Nigel and Jack, there's a corollary to Clarke's saying, which is:-

"If it's not indistinguishable from magic, then it's not really advanced."

In other words, a 1920s Model T which requires hand-cranking, manual spark advance and frequent skilled repairs isn't magic. But a modern car which starts at the press of a button, has all the advance/retard and fuelling programmed into its control system, and mostly only requires infrequent ritual offerings of oil and spark plugs - now that's magic!

Bill D, your Asimov story is "The Naked Sun". "Robots of Dawn" is the following book in the series.

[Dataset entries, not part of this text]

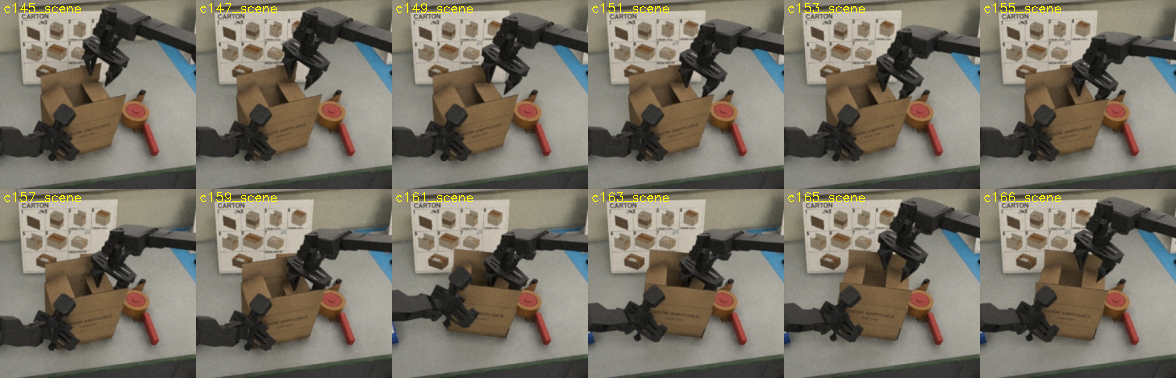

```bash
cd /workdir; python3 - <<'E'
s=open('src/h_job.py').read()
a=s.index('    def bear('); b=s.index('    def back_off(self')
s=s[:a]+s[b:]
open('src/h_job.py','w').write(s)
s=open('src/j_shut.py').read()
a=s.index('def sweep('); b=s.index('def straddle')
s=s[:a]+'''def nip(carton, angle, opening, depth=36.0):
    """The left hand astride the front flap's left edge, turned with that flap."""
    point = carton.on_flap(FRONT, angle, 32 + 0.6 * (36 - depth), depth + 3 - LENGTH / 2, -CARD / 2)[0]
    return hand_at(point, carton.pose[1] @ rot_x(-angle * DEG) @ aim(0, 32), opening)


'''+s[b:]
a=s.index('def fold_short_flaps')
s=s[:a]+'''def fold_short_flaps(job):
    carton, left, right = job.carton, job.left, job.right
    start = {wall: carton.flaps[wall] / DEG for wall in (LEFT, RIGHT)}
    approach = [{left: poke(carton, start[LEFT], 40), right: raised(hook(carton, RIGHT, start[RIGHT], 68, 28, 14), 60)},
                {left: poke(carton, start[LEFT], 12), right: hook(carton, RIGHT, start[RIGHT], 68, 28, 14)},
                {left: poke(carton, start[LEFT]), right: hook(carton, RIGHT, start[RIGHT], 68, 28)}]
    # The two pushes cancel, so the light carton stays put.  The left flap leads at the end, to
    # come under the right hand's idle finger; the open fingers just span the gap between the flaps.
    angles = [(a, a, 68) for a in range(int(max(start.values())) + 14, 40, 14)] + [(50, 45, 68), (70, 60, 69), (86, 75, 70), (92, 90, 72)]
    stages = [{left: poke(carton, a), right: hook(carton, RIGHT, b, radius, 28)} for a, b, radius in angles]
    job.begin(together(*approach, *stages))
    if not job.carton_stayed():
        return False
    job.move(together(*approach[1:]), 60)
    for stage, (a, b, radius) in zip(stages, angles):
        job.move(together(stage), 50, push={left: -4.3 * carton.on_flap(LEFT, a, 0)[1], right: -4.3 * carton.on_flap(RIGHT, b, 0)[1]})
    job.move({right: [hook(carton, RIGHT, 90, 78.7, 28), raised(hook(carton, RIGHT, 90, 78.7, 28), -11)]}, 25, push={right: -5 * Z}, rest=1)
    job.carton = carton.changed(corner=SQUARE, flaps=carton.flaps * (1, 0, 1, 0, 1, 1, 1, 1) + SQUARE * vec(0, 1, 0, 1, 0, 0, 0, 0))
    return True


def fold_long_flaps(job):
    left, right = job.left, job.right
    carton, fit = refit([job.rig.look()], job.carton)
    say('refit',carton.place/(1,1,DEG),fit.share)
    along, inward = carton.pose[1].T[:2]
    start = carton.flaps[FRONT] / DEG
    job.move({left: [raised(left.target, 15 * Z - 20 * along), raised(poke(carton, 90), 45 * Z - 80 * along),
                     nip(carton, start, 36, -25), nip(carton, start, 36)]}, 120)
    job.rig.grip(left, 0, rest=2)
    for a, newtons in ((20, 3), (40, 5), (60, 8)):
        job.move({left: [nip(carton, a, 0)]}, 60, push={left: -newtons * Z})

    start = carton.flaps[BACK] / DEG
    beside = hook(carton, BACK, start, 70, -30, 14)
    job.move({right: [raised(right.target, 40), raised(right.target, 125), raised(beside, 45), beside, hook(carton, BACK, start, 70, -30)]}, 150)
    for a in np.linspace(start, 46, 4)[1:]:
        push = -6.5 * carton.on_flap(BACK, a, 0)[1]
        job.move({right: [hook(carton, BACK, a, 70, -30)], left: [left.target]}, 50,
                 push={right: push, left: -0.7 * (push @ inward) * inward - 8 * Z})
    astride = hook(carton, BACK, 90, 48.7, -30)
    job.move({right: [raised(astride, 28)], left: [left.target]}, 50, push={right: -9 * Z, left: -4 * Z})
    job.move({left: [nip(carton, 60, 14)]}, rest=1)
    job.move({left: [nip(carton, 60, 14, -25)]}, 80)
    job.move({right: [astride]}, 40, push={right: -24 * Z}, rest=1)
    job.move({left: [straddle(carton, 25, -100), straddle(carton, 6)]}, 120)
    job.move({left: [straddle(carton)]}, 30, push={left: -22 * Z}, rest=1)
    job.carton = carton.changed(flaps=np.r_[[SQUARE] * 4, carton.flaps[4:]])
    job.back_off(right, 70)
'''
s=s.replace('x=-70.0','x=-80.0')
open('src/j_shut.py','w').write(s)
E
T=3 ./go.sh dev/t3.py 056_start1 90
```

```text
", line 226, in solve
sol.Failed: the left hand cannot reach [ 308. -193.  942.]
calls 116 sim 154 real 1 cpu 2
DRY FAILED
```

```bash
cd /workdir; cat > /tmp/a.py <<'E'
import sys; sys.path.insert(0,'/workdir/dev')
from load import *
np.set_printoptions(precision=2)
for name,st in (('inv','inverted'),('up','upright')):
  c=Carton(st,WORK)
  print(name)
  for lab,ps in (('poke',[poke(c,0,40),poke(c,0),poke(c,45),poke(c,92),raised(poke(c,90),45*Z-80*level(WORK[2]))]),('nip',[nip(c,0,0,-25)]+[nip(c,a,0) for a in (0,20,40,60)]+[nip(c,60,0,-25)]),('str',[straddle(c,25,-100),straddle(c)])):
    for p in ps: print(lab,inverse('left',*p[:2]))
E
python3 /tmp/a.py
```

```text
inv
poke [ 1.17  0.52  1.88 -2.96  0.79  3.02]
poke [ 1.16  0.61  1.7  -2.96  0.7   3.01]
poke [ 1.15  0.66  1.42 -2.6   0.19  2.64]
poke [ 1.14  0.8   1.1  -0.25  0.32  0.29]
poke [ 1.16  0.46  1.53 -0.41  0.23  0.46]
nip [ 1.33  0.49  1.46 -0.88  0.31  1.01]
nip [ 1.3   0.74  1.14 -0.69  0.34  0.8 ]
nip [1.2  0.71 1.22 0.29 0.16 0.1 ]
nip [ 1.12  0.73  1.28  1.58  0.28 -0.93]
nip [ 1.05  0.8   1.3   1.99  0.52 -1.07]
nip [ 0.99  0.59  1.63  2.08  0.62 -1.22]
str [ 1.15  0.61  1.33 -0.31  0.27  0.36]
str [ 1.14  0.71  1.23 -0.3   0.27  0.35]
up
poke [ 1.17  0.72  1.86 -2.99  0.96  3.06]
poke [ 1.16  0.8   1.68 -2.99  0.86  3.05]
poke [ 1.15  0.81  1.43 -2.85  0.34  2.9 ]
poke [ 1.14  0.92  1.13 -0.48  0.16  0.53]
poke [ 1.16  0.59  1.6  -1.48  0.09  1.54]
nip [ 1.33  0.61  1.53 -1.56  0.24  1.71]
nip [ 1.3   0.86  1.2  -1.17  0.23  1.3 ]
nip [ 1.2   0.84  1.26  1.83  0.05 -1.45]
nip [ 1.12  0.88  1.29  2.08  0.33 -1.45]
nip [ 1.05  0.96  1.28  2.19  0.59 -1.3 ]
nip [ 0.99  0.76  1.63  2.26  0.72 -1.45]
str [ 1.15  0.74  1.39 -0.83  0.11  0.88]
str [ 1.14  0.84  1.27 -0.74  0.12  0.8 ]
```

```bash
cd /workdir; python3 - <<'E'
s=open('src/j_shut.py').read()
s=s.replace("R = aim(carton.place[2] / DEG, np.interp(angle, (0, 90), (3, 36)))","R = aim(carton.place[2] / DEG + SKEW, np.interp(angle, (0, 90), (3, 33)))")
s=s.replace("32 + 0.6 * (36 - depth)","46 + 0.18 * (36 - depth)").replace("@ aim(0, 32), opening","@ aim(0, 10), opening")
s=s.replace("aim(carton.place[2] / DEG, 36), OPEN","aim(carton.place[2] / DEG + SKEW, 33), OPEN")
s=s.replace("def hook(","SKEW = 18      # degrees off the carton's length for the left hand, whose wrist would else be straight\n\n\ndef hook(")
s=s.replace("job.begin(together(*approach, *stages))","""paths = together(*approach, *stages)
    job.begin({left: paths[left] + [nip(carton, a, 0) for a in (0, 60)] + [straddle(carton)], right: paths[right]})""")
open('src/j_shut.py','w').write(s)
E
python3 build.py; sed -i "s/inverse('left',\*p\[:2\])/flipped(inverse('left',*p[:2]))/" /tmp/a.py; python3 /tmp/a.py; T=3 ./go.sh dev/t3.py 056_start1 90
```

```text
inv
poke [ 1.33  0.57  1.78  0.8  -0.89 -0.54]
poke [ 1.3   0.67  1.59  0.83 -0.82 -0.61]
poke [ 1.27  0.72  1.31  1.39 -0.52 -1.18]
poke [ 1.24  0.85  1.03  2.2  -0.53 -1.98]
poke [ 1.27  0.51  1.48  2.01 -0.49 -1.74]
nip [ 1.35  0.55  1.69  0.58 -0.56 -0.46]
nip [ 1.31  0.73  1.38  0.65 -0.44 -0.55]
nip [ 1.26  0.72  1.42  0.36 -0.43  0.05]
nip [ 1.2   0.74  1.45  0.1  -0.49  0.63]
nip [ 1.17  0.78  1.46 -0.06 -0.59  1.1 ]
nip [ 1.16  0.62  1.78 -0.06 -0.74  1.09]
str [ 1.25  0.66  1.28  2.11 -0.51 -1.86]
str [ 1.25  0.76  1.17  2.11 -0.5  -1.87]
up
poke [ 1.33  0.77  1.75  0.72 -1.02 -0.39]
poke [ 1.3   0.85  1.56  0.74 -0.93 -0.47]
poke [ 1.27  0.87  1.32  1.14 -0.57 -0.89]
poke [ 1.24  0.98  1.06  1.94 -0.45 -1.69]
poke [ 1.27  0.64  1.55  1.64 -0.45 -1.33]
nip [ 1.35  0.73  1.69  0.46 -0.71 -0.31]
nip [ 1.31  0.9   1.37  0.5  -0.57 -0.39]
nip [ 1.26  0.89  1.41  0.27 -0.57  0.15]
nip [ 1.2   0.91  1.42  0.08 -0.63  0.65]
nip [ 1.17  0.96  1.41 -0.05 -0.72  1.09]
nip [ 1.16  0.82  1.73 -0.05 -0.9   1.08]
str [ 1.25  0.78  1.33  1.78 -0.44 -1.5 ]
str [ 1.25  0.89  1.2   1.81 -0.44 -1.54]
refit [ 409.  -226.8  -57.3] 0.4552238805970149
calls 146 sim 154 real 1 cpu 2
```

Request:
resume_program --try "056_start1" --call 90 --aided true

My problem with all this is that the most interesting and memorable sci-fi stories are those that just use the different environment to explore "what-if" questions about our own world or to run thought experiments - 1984, Brave New World, Asimov's "robot" stories, Logan's Run, even The Running Man. Take a point of reference from today's world, extrapolate it to its logical conclusion, invent some kind of McGuffin framework to go round it, and see what happens. The ones that go for hard sci-fi inventions (the ones that see the McGuffin as the whole purpose of the story) are mostly deathly boring - I'd submit "Rama" (and damn near every other Clarke novel) as the prime example here.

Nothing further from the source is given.